The pros and cons of laundry outsourcing

There are positives and negatives behind the decision to outsource laundry operations, and it makes more sense in some situations than others. Here are three pros and three cons your hotel may want to consider.

Pro: A return to core competency

Hotels are built for hospitality; they aren’t in the laundry business. According to Joel Hommes, director, business development for Wash Cycle Laundry, 20 years ago the industry trended toward on-property laundry operations, but now with the hyper-competitive nature of hospitality driving operators to seek any and all avenues for cutting costs and their growing flexibility with subcontractors, outsourcing has seen a comeback.

It was this attitude, in fact, that led to the creation of Wash Cycle Laundry. The company signed a deal to work with a hotel in Philadelphia that had an existing laundry facility that was deteriorating due to age. Rather than personally reinvest in on-property machines, new facilities and training, the hotel worked with Wash Cycle. 

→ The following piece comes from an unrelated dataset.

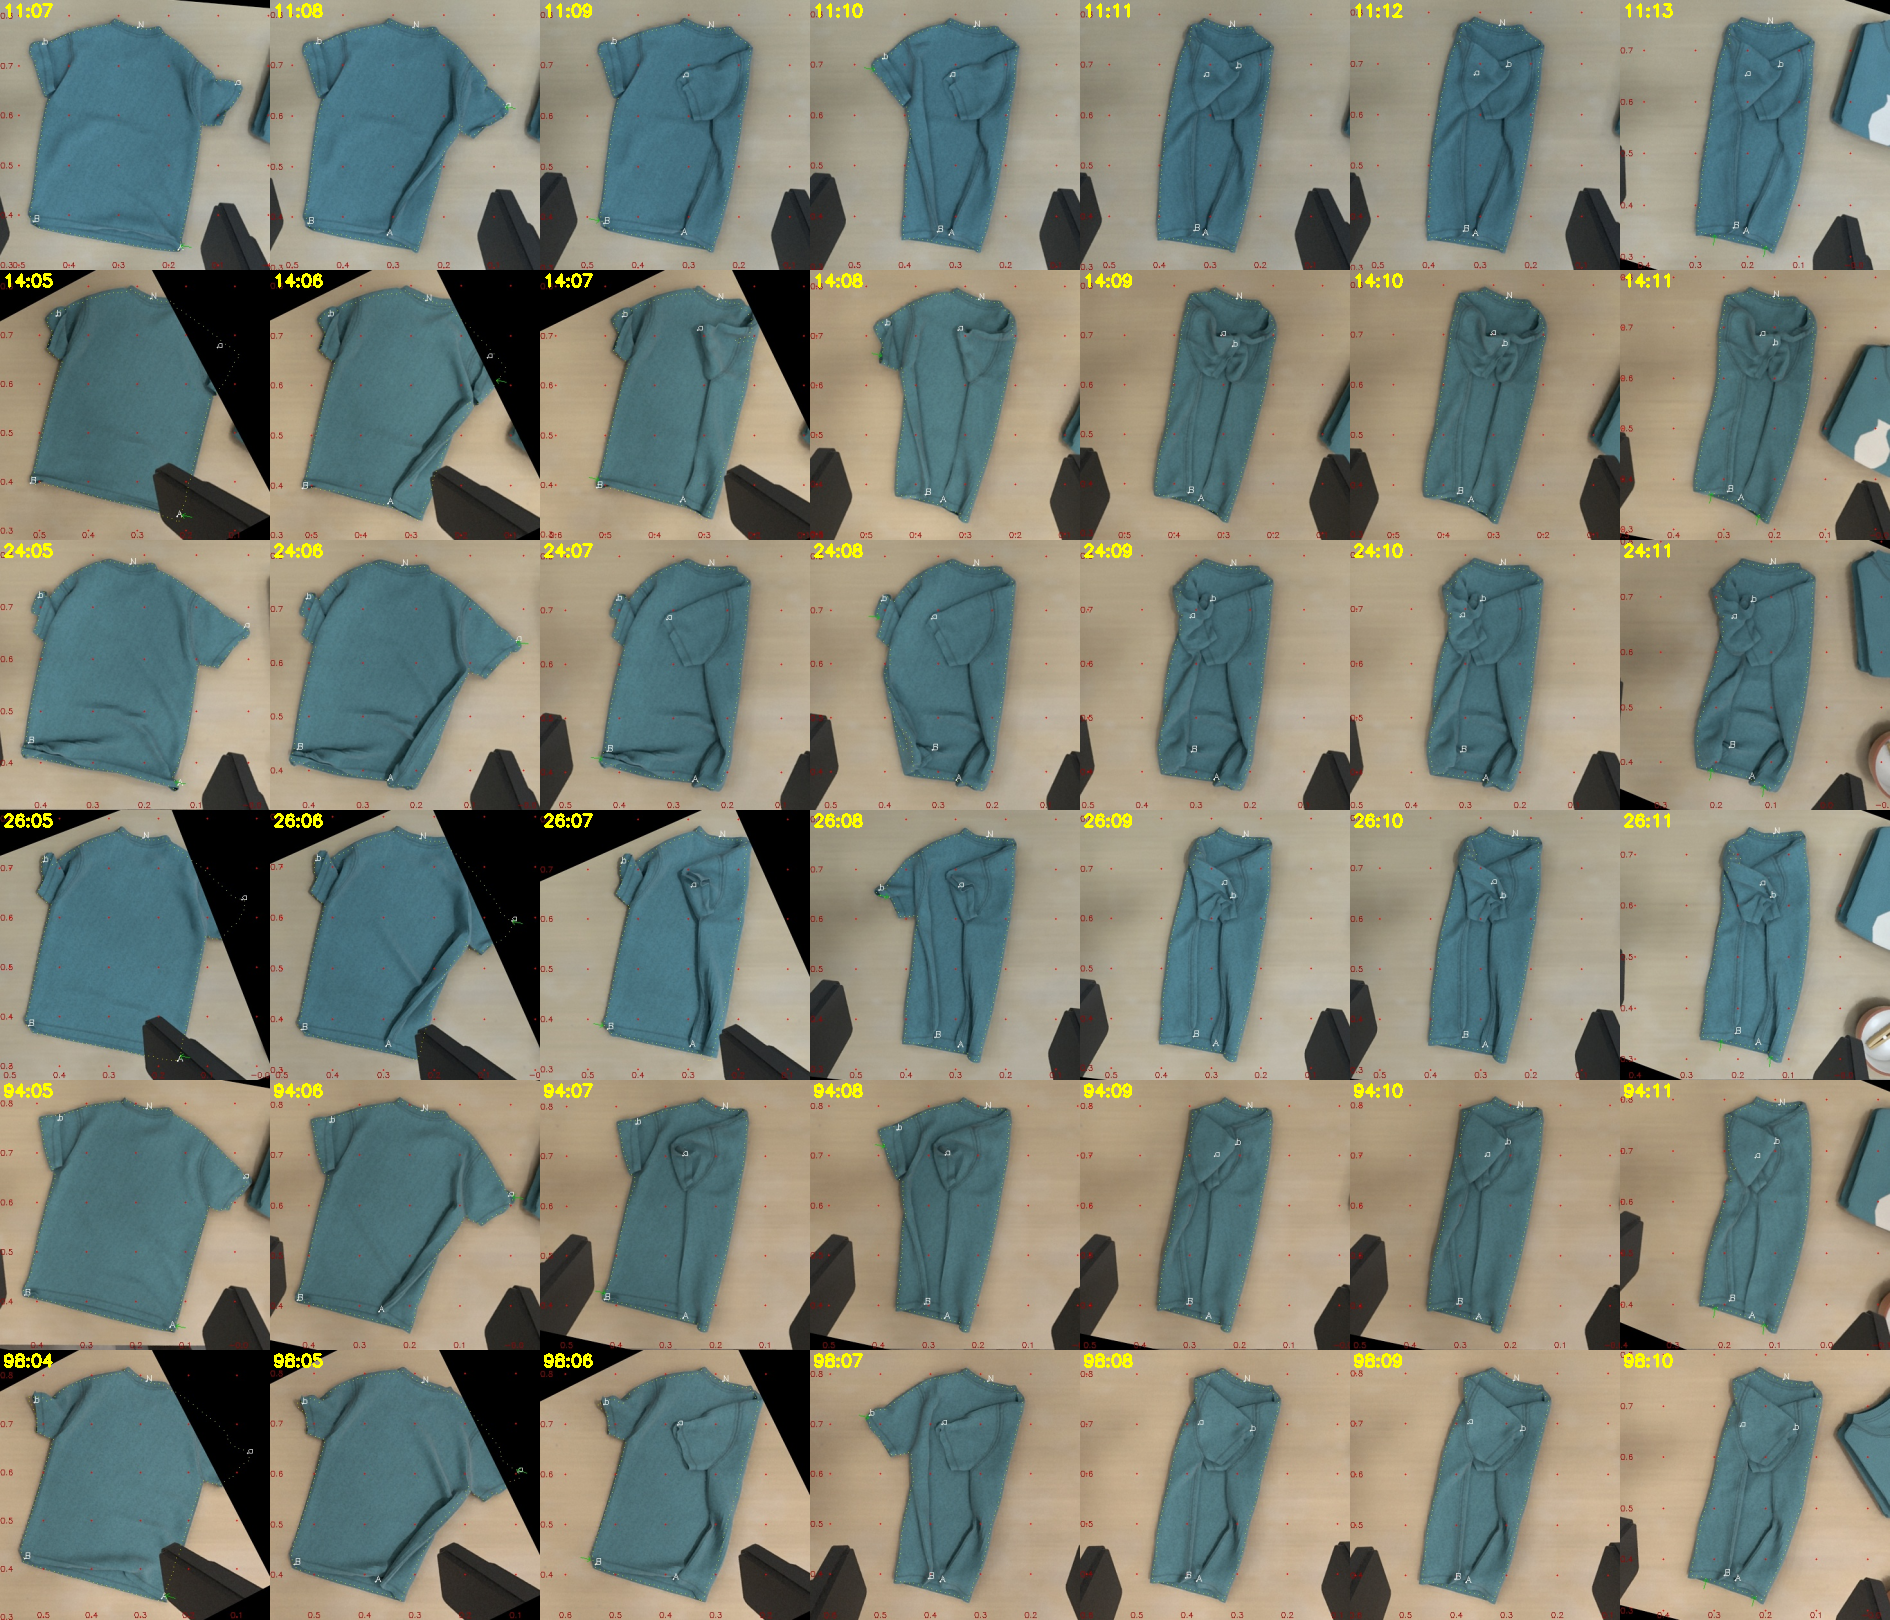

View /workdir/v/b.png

“We decided to upgrade the space and run it for them, essentially insourcing while still outsourcing,” Hommes said. “It won us the business of another boutique in the city, and for every property they bring in they get a credit for the invoice. It’s a win-win: The property outsources its laundry to a provider under its feet.”

Con: A reliance on partnerships

“You lose control of your linens, so to speak,” said Jamison Conrey, corporate director of engineering and project management at Hospitality Ventures Management Group. According to Conrey, outsourced laundry operations are only as effective as your partner, and mismanaged linen pars can put both teams in a tough position.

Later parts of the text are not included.